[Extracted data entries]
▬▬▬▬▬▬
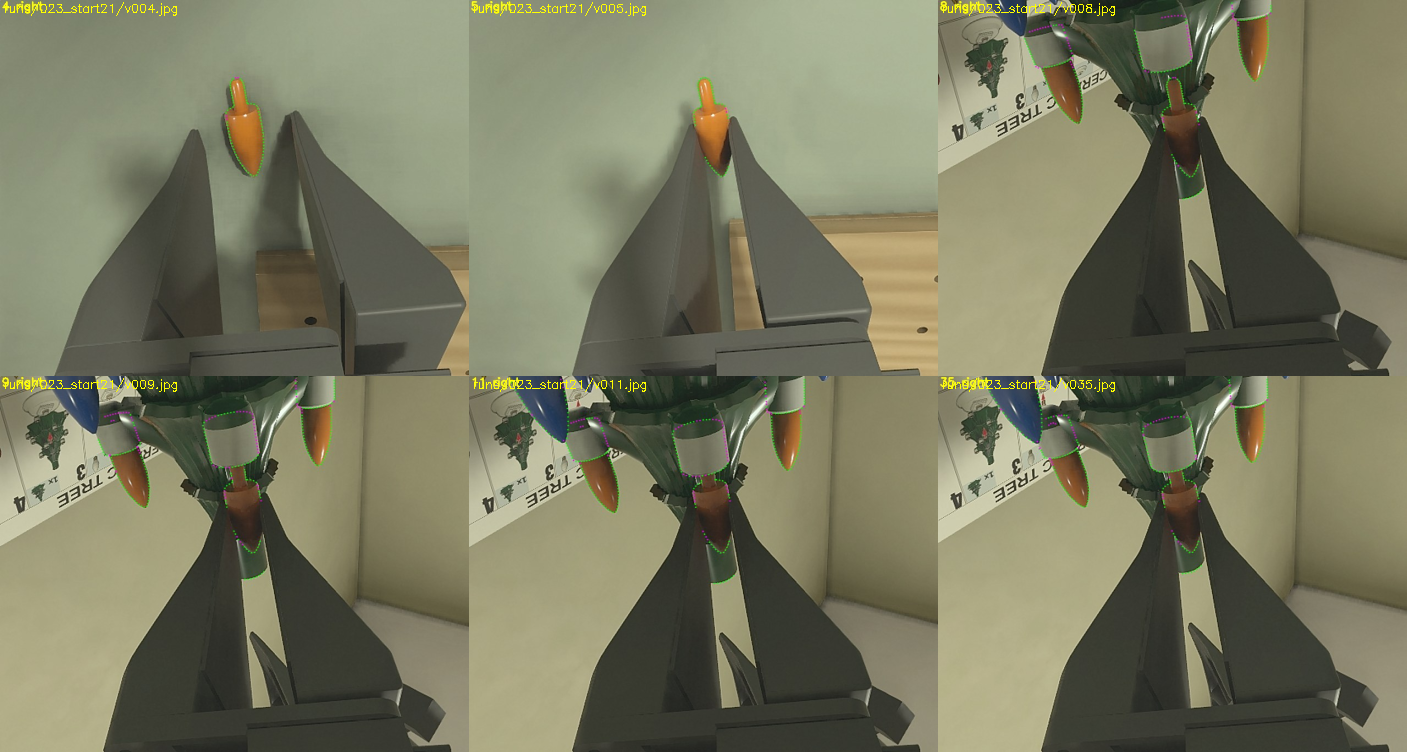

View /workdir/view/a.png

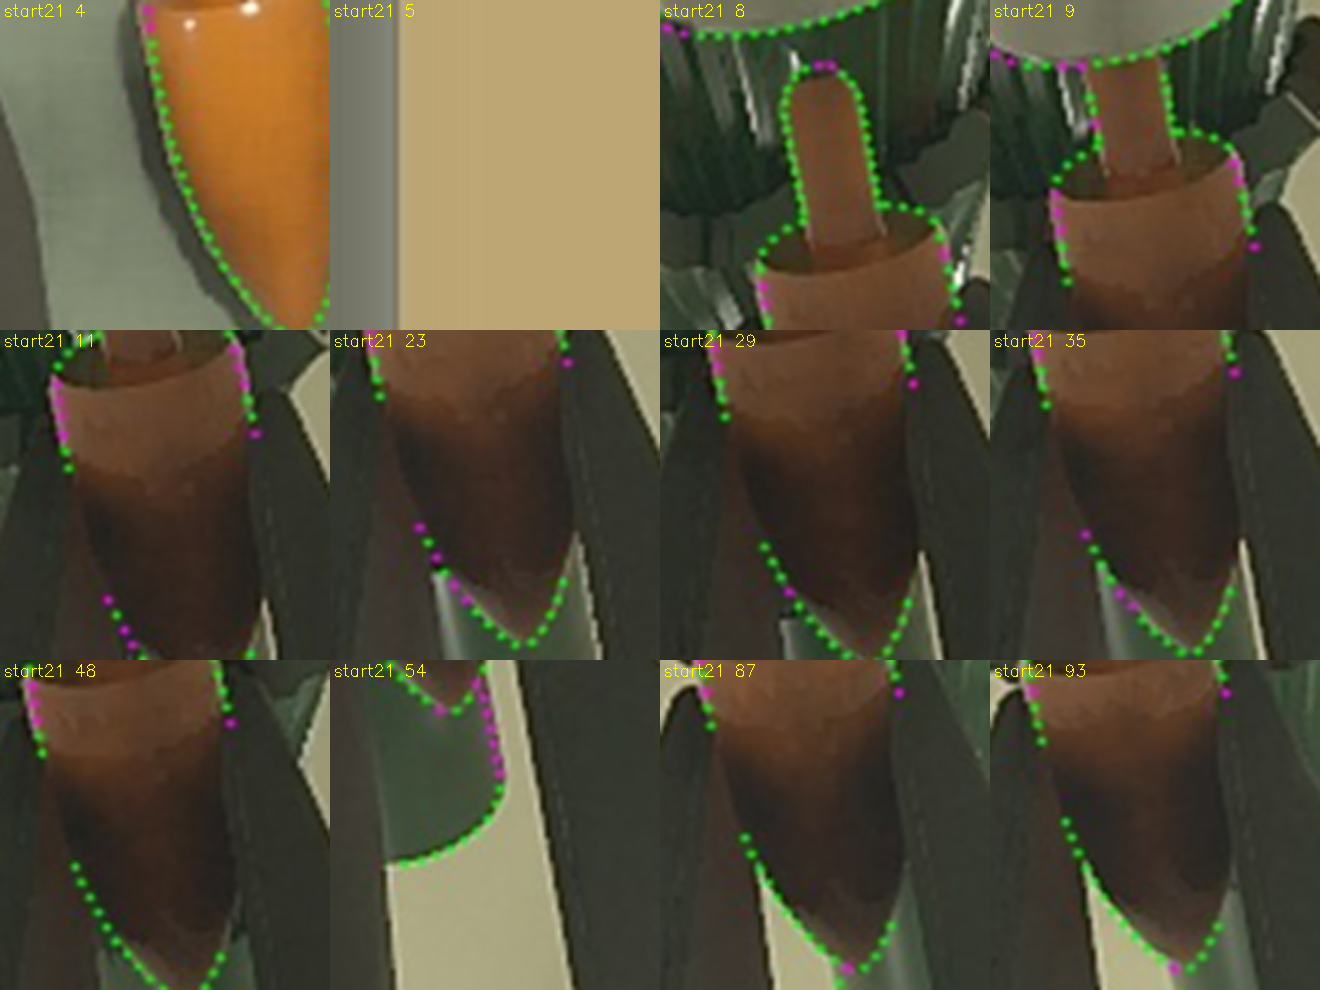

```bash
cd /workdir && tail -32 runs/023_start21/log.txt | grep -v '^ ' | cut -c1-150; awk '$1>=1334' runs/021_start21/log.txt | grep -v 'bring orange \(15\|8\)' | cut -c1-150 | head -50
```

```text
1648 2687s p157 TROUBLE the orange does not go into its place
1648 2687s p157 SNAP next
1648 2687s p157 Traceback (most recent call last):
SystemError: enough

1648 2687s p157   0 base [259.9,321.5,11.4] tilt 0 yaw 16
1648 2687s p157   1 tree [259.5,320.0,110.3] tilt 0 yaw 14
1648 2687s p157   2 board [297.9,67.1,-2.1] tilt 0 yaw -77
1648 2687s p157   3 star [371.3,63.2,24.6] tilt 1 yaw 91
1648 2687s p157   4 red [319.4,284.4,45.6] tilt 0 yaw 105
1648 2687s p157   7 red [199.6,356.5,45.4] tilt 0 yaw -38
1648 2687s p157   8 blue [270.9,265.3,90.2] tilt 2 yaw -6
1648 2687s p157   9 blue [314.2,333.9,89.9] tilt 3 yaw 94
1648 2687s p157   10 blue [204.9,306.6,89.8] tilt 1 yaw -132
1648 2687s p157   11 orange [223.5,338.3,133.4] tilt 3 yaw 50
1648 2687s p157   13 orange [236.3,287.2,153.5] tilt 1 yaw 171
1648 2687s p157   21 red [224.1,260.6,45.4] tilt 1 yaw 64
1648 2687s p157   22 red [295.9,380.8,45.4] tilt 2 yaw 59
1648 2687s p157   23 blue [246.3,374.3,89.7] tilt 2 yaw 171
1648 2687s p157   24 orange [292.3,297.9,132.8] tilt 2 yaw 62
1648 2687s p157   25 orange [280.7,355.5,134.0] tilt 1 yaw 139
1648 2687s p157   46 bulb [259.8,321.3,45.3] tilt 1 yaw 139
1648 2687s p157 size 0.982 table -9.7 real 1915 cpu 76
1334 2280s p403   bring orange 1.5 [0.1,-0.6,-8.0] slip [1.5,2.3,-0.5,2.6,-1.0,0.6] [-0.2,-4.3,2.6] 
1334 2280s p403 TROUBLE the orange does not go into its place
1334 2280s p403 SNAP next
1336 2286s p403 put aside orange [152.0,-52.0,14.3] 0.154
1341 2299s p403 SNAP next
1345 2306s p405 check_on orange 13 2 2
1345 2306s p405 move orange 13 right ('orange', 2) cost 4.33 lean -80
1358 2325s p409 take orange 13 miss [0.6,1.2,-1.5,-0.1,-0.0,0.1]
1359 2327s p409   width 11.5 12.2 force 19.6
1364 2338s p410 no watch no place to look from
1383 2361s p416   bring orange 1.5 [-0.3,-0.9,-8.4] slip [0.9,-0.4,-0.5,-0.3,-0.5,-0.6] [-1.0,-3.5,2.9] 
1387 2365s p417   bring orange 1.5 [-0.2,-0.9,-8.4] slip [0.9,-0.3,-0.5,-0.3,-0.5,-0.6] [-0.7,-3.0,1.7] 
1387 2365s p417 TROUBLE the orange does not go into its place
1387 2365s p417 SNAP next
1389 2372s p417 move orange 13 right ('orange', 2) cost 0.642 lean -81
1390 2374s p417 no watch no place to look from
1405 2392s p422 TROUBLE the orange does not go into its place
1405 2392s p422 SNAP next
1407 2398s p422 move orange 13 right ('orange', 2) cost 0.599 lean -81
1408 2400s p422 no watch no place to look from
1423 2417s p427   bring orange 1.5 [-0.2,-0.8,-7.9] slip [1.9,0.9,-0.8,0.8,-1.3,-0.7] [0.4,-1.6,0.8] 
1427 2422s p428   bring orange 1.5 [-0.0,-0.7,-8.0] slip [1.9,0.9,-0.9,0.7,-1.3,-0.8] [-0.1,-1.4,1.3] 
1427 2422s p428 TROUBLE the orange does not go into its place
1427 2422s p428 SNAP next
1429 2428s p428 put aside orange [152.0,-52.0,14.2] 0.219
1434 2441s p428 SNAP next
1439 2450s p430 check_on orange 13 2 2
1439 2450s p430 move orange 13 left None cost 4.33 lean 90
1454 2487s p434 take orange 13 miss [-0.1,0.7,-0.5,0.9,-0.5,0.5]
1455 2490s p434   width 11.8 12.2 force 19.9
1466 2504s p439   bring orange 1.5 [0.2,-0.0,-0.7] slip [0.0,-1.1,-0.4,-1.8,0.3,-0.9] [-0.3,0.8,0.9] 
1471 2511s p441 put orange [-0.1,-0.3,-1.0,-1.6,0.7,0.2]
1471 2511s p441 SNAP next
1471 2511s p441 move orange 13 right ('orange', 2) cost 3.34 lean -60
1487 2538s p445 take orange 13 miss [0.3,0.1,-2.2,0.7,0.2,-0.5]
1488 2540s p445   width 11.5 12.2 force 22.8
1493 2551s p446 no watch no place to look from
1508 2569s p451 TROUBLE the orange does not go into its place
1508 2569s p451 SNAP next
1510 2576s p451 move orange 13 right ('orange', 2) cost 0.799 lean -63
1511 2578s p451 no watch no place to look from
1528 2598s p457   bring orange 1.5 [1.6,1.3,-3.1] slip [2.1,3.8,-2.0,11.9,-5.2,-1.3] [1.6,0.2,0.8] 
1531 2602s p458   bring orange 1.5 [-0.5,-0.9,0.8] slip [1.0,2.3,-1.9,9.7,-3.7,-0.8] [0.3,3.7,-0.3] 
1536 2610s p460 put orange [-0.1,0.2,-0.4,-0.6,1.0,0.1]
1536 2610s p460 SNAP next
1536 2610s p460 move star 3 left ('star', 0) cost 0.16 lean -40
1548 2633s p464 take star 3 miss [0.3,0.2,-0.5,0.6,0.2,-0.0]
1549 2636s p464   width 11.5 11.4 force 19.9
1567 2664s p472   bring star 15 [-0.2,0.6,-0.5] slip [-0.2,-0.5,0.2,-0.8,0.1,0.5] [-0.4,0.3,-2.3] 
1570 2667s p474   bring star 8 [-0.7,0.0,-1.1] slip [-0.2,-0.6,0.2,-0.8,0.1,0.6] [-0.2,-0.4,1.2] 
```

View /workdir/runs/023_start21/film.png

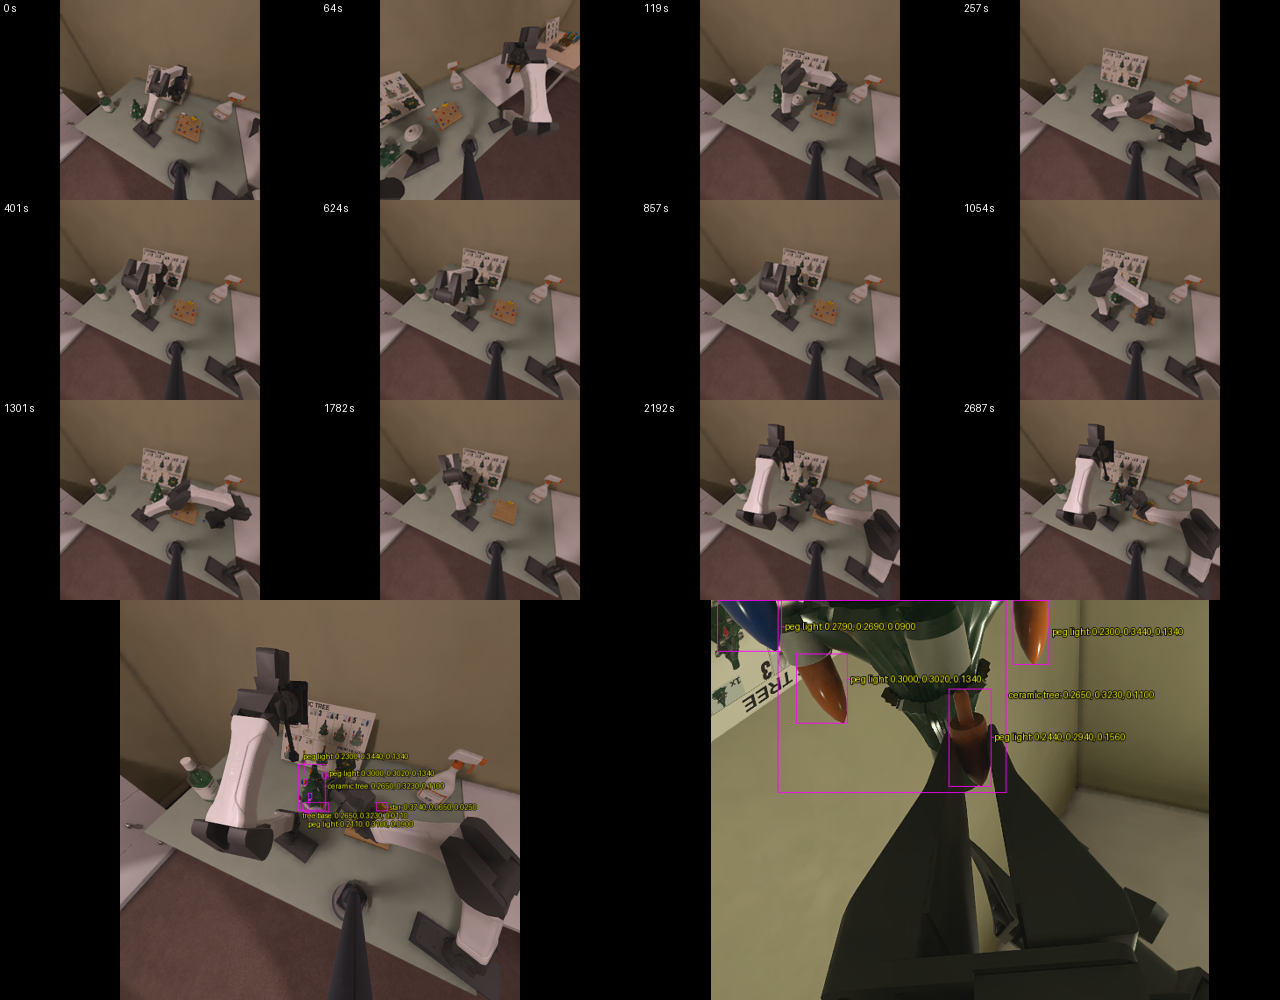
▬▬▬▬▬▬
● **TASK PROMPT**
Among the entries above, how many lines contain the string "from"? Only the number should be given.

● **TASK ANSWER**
5